Tools needed to install stepping stones

 

·         Stakes, mason’s line, 4 foot level

·         Wheelbarrow

·         Round and square nose shovels or spades.

·         Garden rake

·         Tamper

·         Saw, for cutting drain pipe

·         Scissors, for cutting landscape fabric.

·         Tape measure

·         Hammer

·         Garden hose.

 

                How to install flagstone

 

Stepping stones do not require a gravel base unless bedded in a loose stone path or set in soil subject to extreme frost. In climates with severe winters prepare a gravel and sand base. Lay the flagstones and backfill soil between them. You can set stepping stones directly on the soil but adding 1 to 2 inches of sand under each one will help them drain and minimize setting.

 

1. Layout. Outline the flagstone path with two lengths of hose. Stepping stones look good when arranged informally but keep your contours from looking sloppy with 2-4 spacers. Mark the lines with a light flour dusting along the hoses. Paint will take longer to wear off.

 

2. Spacing. Even though no two stones are alike space them regularly to make walking easier. Placing them 6 inches apart will slow down the pace and let the walker admire your planting beds. On a function walk use 10 inches spacing to speed traffic. For a utility path that you’ll wheel garden equipment over, leave 1 to 2 inches between stepping stones Set the stepping stones out and walk on them to make sure the spacing feels comfortable.

 

3. Chalk around the stepping stones. When you’re sure of your layout, outline each stepping stone with powdered chalk the kind used for chalk lines. Cut the tip and squeeze the bottle to expel the chalk.

 

4. Prepare the recess. Set each flagstone aside and dig along the chalked line. Remove the sod and excavate so the stone will sit low enough to run the lawn mower over when set in 1 to 2 inches of sand. Tamp the soil with the end of a 2+4.

 

5. Add the sand base. Using a round nosed shovel, add 1 to 2 inches of sand to the recess. The sand conforms to irregularities on the bottom of the stone so it will sit level at the correct height. Set all the flagstones roughly in the first pass, then go back and level them.

 

6. Leveling the flagstone. Using a level wide enough to span the largest stone, level each one, keeping the flagstones low enough for lawn mowing. Check each flagstone for level in several directions.

 

Pull the stone out and add or remove sand with a trowel as necessary to make fine adjustments. Lay a piece of 2+4 on each stone and tap it lightly with a small sledge. The 2+4 prevents you from cracking a stone.

 

        Stepping stones layout tips.

 

Here are ideas for your stepping stone design.

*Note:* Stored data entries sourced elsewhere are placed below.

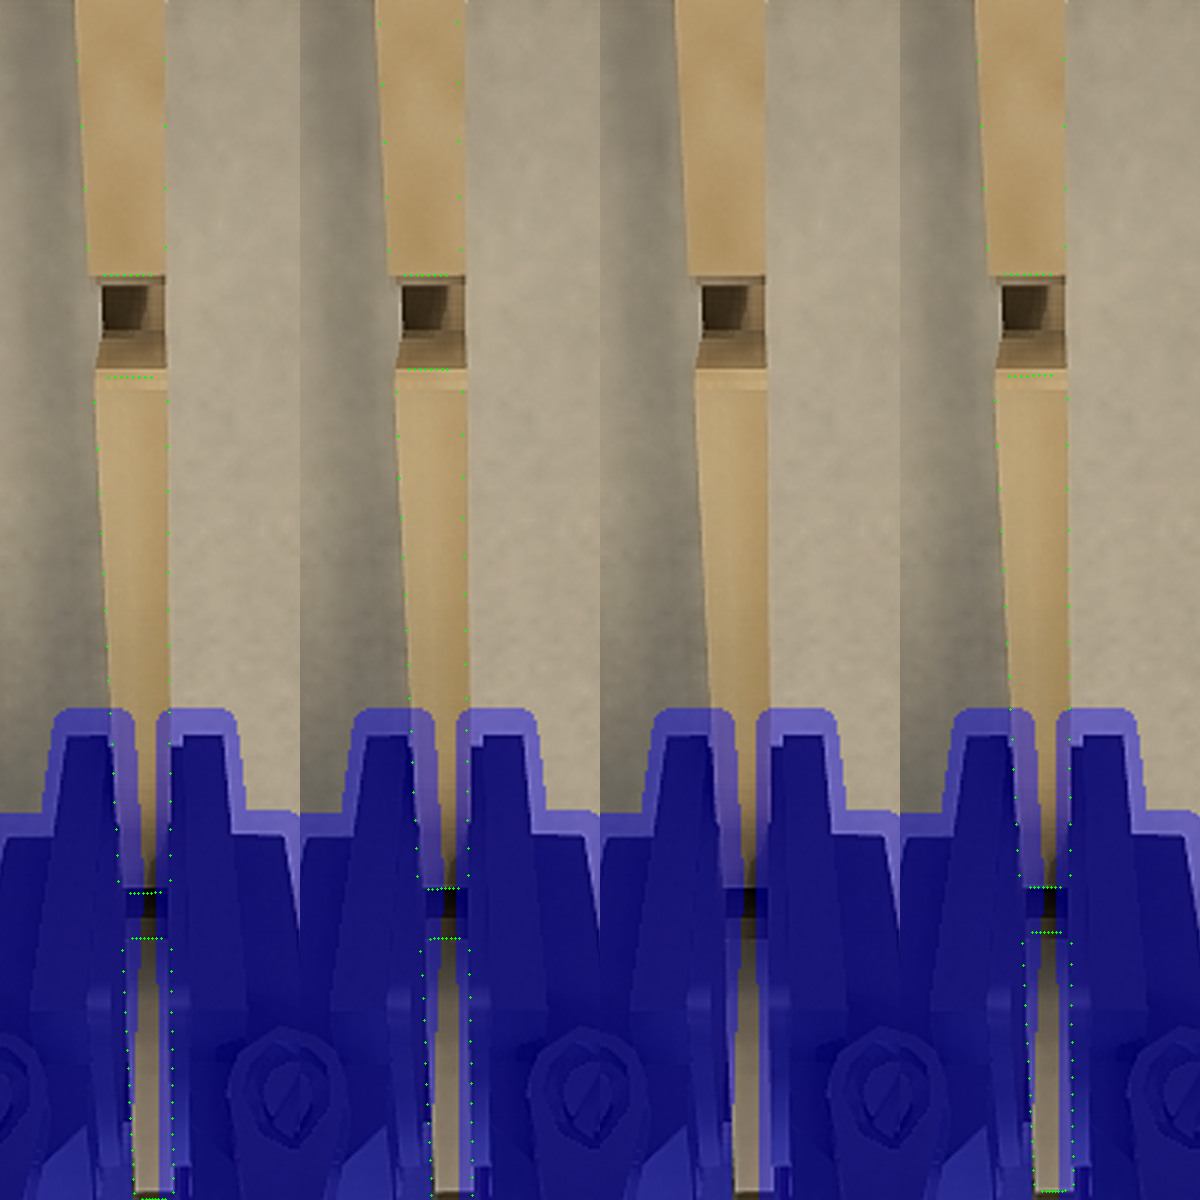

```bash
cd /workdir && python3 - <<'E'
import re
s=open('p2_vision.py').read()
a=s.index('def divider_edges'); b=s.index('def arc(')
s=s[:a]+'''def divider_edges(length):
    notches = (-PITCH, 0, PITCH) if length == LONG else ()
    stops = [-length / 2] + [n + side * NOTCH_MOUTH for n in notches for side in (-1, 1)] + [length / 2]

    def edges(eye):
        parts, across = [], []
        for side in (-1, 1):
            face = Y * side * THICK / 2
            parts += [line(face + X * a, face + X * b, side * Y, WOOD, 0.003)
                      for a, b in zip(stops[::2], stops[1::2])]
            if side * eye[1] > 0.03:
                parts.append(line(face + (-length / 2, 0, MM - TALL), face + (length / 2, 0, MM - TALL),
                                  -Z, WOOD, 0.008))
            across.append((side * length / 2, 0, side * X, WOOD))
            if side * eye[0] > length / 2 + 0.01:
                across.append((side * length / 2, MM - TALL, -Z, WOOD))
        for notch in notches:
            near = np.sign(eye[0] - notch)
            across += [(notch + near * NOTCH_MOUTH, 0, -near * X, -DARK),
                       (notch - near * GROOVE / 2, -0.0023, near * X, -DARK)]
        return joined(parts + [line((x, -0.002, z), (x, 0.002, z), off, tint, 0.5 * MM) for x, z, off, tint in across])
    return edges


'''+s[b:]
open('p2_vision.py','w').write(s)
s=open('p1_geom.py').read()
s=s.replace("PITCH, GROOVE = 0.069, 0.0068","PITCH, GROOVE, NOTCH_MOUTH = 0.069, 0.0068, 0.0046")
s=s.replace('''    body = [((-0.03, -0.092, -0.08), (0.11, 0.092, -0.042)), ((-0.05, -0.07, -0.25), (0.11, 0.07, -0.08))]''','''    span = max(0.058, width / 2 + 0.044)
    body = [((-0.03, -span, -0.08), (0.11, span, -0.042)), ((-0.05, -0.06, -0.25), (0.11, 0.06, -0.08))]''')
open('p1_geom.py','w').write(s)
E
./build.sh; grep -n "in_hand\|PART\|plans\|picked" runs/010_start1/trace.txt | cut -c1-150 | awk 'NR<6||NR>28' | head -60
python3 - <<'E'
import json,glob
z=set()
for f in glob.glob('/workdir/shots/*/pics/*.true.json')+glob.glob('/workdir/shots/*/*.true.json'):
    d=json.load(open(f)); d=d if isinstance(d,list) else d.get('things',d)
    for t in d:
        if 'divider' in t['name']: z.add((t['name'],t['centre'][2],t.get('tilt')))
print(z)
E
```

        1.     Stepping stones are usually a one person path, so you can keep the scale small.

        2.      To start and stop the path or signal changes of direction use stones about 1 1/2 times larger than average. Lay these junction stepping stones first.

        3.      Try to pattern the stones so their contours relate to each other.

        4.     Lay long stepping stones across the path not parallel with its direction.

        5.     Stepping stones with recesses will collect water, which can freeze, become dangerous and split the stepping stone. Select stepping stones with flat surfaces.

        6.     Stepping stones equal in thickness will make installation much easier. Stepping stones should be at least 1 1/2 inches thick. Thin stepping stones break easily under very little weight.